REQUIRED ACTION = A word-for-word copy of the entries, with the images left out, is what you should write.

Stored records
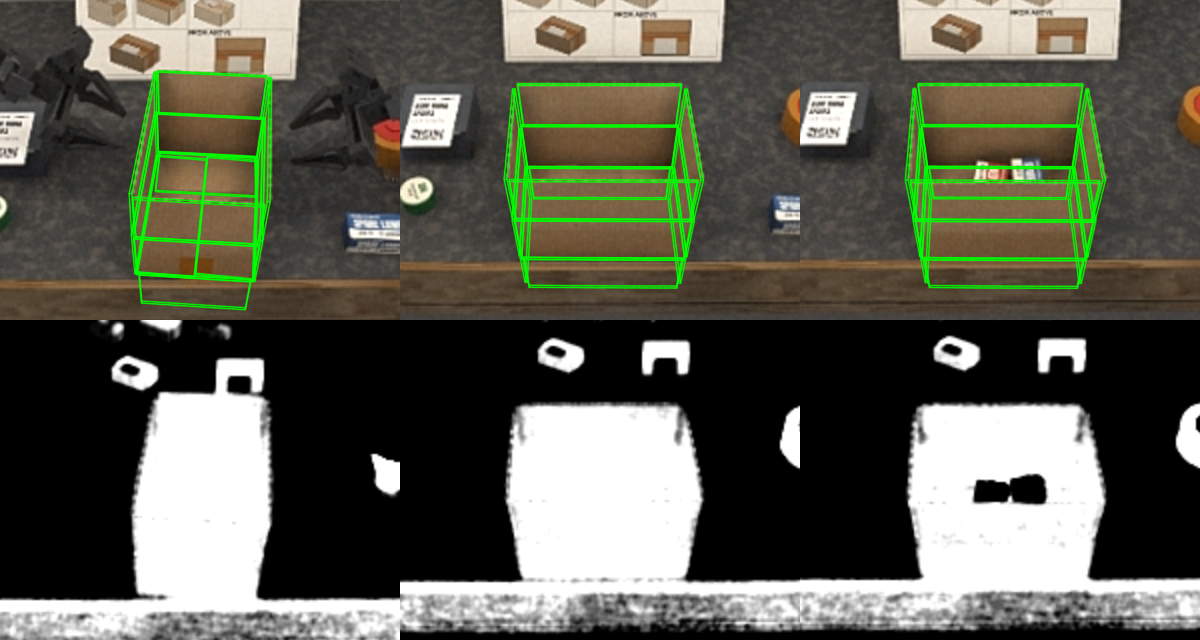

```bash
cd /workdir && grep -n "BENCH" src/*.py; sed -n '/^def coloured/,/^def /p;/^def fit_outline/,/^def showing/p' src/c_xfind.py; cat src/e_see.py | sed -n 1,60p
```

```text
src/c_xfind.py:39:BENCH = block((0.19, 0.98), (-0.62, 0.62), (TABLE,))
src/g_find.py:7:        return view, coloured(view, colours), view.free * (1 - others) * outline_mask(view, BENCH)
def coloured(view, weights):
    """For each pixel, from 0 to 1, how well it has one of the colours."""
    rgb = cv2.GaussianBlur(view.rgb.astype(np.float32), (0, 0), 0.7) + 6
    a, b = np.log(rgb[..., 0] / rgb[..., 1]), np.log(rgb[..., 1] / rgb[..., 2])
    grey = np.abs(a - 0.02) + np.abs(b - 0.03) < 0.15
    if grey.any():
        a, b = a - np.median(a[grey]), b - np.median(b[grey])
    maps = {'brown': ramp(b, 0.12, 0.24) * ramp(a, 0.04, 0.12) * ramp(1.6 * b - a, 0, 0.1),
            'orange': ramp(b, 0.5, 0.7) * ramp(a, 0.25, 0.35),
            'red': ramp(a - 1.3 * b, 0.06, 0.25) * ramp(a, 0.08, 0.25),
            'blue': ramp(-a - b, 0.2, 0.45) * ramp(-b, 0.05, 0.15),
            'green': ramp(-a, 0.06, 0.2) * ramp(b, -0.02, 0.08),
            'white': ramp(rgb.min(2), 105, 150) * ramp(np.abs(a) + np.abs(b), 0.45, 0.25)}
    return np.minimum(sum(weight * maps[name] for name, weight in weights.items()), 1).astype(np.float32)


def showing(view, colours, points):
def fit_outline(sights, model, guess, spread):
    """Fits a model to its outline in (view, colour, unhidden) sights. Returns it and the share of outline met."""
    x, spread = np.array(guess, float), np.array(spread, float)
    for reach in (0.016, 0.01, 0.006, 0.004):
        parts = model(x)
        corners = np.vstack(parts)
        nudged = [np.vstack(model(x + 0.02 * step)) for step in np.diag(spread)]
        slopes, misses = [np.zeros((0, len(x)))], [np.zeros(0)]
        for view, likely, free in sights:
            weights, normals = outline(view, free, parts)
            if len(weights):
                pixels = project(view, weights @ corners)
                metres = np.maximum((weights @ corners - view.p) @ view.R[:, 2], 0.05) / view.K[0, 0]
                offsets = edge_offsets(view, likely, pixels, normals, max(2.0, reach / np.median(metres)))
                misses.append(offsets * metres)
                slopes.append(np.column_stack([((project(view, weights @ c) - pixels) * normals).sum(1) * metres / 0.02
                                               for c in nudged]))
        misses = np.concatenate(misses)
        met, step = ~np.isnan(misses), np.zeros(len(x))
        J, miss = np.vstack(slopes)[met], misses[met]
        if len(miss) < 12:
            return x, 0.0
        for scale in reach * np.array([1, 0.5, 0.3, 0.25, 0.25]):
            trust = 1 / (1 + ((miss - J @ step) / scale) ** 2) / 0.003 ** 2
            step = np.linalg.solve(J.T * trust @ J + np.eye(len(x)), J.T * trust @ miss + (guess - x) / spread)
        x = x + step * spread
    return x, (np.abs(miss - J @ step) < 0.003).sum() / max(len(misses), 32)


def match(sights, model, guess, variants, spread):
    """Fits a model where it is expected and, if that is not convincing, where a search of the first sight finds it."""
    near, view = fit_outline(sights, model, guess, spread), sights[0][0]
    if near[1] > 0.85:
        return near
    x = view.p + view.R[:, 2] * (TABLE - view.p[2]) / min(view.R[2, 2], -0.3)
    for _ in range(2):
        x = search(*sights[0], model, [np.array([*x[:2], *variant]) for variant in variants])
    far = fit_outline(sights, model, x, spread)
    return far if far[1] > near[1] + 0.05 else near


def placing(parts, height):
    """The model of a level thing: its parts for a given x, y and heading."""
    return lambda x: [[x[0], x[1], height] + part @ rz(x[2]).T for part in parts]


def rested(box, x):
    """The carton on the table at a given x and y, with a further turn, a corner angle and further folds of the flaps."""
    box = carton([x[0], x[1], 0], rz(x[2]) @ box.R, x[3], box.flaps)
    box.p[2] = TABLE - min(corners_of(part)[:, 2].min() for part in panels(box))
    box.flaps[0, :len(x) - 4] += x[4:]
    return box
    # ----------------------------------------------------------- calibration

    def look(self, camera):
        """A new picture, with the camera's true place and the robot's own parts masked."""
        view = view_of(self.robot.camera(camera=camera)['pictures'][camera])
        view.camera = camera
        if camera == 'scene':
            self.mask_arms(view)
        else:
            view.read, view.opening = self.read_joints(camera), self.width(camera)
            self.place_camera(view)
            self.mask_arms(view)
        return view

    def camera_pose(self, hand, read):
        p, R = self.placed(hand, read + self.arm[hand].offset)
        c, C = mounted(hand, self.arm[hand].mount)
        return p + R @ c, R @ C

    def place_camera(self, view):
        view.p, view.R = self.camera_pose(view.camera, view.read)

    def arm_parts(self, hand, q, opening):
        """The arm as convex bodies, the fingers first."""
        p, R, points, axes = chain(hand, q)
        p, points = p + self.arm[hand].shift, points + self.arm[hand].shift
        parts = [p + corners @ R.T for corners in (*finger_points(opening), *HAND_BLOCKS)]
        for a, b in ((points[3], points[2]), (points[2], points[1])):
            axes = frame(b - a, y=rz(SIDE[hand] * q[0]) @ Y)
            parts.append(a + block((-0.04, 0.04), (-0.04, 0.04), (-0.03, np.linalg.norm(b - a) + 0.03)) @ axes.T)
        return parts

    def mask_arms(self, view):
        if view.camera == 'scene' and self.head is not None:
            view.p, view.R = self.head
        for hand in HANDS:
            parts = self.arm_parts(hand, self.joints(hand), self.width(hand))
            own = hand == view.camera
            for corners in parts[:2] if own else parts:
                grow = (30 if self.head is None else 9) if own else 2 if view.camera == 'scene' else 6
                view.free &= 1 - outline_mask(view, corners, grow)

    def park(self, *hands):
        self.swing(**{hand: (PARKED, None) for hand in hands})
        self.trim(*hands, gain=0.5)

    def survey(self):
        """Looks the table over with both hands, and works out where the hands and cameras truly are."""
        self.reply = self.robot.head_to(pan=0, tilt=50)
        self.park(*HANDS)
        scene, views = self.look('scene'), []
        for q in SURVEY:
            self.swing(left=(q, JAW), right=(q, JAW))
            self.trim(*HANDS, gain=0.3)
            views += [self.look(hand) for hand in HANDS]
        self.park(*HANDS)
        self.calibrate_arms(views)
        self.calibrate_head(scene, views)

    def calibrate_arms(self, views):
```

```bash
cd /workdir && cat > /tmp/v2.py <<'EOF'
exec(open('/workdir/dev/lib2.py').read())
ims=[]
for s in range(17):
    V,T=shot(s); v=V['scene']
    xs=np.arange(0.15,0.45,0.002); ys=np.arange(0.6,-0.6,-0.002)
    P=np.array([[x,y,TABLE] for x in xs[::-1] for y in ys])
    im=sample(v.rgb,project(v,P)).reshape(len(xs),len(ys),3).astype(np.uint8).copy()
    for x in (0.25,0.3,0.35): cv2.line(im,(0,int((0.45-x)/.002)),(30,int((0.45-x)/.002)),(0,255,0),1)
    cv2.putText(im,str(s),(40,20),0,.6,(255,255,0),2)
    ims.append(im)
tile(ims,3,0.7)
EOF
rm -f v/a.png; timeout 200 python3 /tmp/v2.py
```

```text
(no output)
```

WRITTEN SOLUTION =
```bash
cd /workdir && grep -n "BENCH" src/*.py; sed -n '/^def coloured/,/^def /p;/^def fit_outline/,/^def showing/p' src/c_xfind.py; cat src/e_see.py | sed -n 1,60p
```

```text
src/c_xfind.py:39:BENCH = block((0.19, 0.98), (-0.62, 0.62), (TABLE,))
src/g_find.py:7:        return view, coloured(view, colours), view.free * (1 - others) * outline_mask(view, BENCH)
def coloured(view, weights):
    """For each pixel, from 0 to 1, how well it has one of the colours."""
    rgb = cv2.GaussianBlur(view.rgb.astype(np.float32), (0, 0), 0.7) + 6
    a, b = np.log(rgb[..., 0] / rgb[..., 1]), np.log(rgb[..., 1] / rgb[..., 2])
    grey = np.abs(a - 0.02) + np.abs(b - 0.03) < 0.15
    if grey.any():
        a, b = a - np.median(a[grey]), b - np.median(b[grey])
    maps = {'brown': ramp(b, 0.12, 0.24) * ramp(a, 0.04, 0.12) * ramp(1.6 * b - a, 0, 0.1),
            'orange': ramp(b, 0.5, 0.7) * ramp(a, 0.25, 0.35),
            'red': ramp(a - 1.3 * b, 0.06, 0.25) * ramp(a, 0.08, 0.25),
            'blue': ramp(-a - b, 0.2, 0.45) * ramp(-b, 0.05, 0.15),
            'green': ramp(-a, 0.06, 0.2) * ramp(b, -0.02, 0.08),
            'white': ramp(rgb.min(2), 105, 150) * ramp(np.abs(a) + np.abs(b), 0.45, 0.25)}
    return np.minimum(sum(weight * maps[name] for name, weight in weights.items()), 1).astype(np.float32)


def showing(view, colours, points):
def fit_outline(sights, model, guess, spread):
    """Fits a model to its outline in (view, colour, unhidden) sights. Returns it and the share of outline met."""
    x, spread = np.array(guess, float), np.array(spread, float)
    for reach in (0.016, 0.01, 0.006, 0.004):
        parts = model(x)
        corners = np.vstack(parts)
        nudged = [np.vstack(model(x + 0.02 * step)) for step in np.diag(spread)]
        slopes, misses = [np.zeros((0, len(x)))], [np.zeros(0)]
        for view, likely, free in sights:
            weights, normals = outline(view, free, parts)
            if len(weights):
                pixels = project(view, weights @ corners)
                metres = np.maximum((weights @ corners - view.p) @ view.R[:, 2], 0.05) / view.K[0, 0]
                offsets = edge_offsets(view, likely, pixels, normals, max(2.0, reach / np.median(metres)))
                misses.append(offsets * metres)
                slopes.append(np.column_stack([((project(view, weights @ c) - pixels) * normals).sum(1) * metres / 0.02
                                               for c in nudged]))
        misses = np.concatenate(misses)
        met, step = ~np.isnan(misses), np.zeros(len(x))
        J, miss = np.vstack(slopes)[met], misses[met]
        if len(miss) < 12:
            return x, 0.0
        for scale in reach * np.array([1, 0.5, 0.3, 0.25, 0.25]):
            trust = 1 / (1 + ((miss - J @ step) / scale) ** 2) / 0.003 ** 2
            step = np.linalg.solve(J.T * trust @ J + np.eye(len(x)), J.T * trust @ miss + (guess - x) / spread)
        x = x + step * spread
    return x, (np.abs(miss - J @ step) < 0.003).sum() / max(len(misses), 32)


def match(sights, model, guess, variants, spread):
    """Fits a model where it is expected and, if that is not convincing, where a search of the first sight finds it."""
    near, view = fit_outline(sights, model, guess, spread), sights[0][0]
    if near[1] > 0.85:
        return near
    x = view.p + view.R[:, 2] * (TABLE - view.p[2]) / min(view.R[2, 2], -0.3)
    for _ in range(2):
        x = search(*sights[0], model, [np.array([*x[:2], *variant]) for variant in variants])
    far = fit_outline(sights, model, x, spread)
    return far if far[1] > near[1] + 0.05 else near


def placing(parts, height):
    """The model of a level thing: its parts for a given x, y and heading."""
    return lambda x: [[x[0], x[1], height] + part @ rz(x[2]).T for part in parts]


def rested(box, x):
    """The carton on the table at a given x and y, with a further turn, a corner angle and further folds of the flaps."""
    box = carton([x[0], x[1], 0], rz(x[2]) @ box.R, x[3], box.flaps)
    box.p[2] = TABLE - min(corners_of(part)[:, 2].min() for part in panels(box))
    box.flaps[0, :len(x) - 4] += x[4:]
    return box
    # ----------------------------------------------------------- calibration

    def look(self, camera):
        """A new picture, with the camera's true place and the robot's own parts masked."""
        view = view_of(self.robot.camera(camera=camera)['pictures'][camera])
        view.camera = camera
        if camera == 'scene':
            self.mask_arms(view)
        else:
            view.read, view.opening = self.read_joints(camera), self.width(camera)
            self.place_camera(view)
            self.mask_arms(view)
        return view

    def camera_pose(self, hand, read):
        p, R = self.placed(hand, read + self.arm[hand].offset)
        c, C = mounted(hand, self.arm[hand].mount)
        return p + R @ c, R @ C

    def place_camera(self, view):
        view.p, view.R = self.camera_pose(view.camera, view.read)

    def arm_parts(self, hand, q, opening):
        """The arm as convex bodies, the fingers first."""
        p, R, points, axes = chain(hand, q)
        p, points = p + self.arm[hand].shift, points + self.arm[hand].shift
        parts = [p + corners @ R.T for corners in (*finger_points(opening), *HAND_BLOCKS)]
        for a, b in ((points[3], points[2]), (points[2], points[1])):
            axes = frame(b - a, y=rz(SIDE[hand] * q[0]) @ Y)
            parts.append(a + block((-0.04, 0.04), (-0.04, 0.04), (-0.03, np.linalg.norm(b - a) + 0.03)) @ axes.T)
        return parts

    def mask_arms(self, view):
        if view.camera == 'scene' and self.head is not None:
            view.p, view.R = self.head
        for hand in HANDS:
            parts = self.arm_parts(hand, self.joints(hand), self.width(hand))
            own = hand == view.camera
            for corners in parts[:2] if own else parts:
                grow = (30 if self.head is None else 9) if own else 2 if view.camera == 'scene' else 6
                view.free &= 1 - outline_mask(view, corners, grow)

    def park(self, *hands):
        self.swing(**{hand: (PARKED, None) for hand in hands})
        self.trim(*hands, gain=0.5)

    def survey(self):
        """Looks the table over with both hands, and works out where the hands and cameras truly are."""
        self.reply = self.robot.head_to(pan=0, tilt=50)
        self.park(*HANDS)
        scene, views = self.look('scene'), []
        for q in SURVEY:
            self.swing(left=(q, JAW), right=(q, JAW))
            self.trim(*HANDS, gain=0.3)
            views += [self.look(hand) for hand in HANDS]
        self.park(*HANDS)
        self.calibrate_arms(views)
        self.calibrate_head(scene, views)

    def calibrate_arms(self, views):
```

```bash
cd /workdir && cat > /tmp/v2.py <<'EOF'
exec(open('/workdir/dev/lib2.py').read())
ims=[]
for s in range(17):
    V,T=shot(s); v=V['scene']
    xs=np.arange(0.15,0.45,0.002); ys=np.arange(0.6,-0.6,-0.002)
    P=np.array([[x,y,TABLE] for x in xs[::-1] for y in ys])
    im=sample(v.rgb,project(v,P)).reshape(len(xs),len(ys),3).astype(np.uint8).copy()
    for x in (0.25,0.3,0.35): cv2.line(im,(0,int((0.45-x)/.002)),(30,int((0.45-x)/.002)),(0,255,0),1)
    cv2.putText(im,str(s),(40,20),0,.6,(255,255,0),2)
    ims.append(im)
tile(ims,3,0.7)
EOF
rm -f v/a.png; timeout 200 python3 /tmp/v2.py
```

```text
(no output)
```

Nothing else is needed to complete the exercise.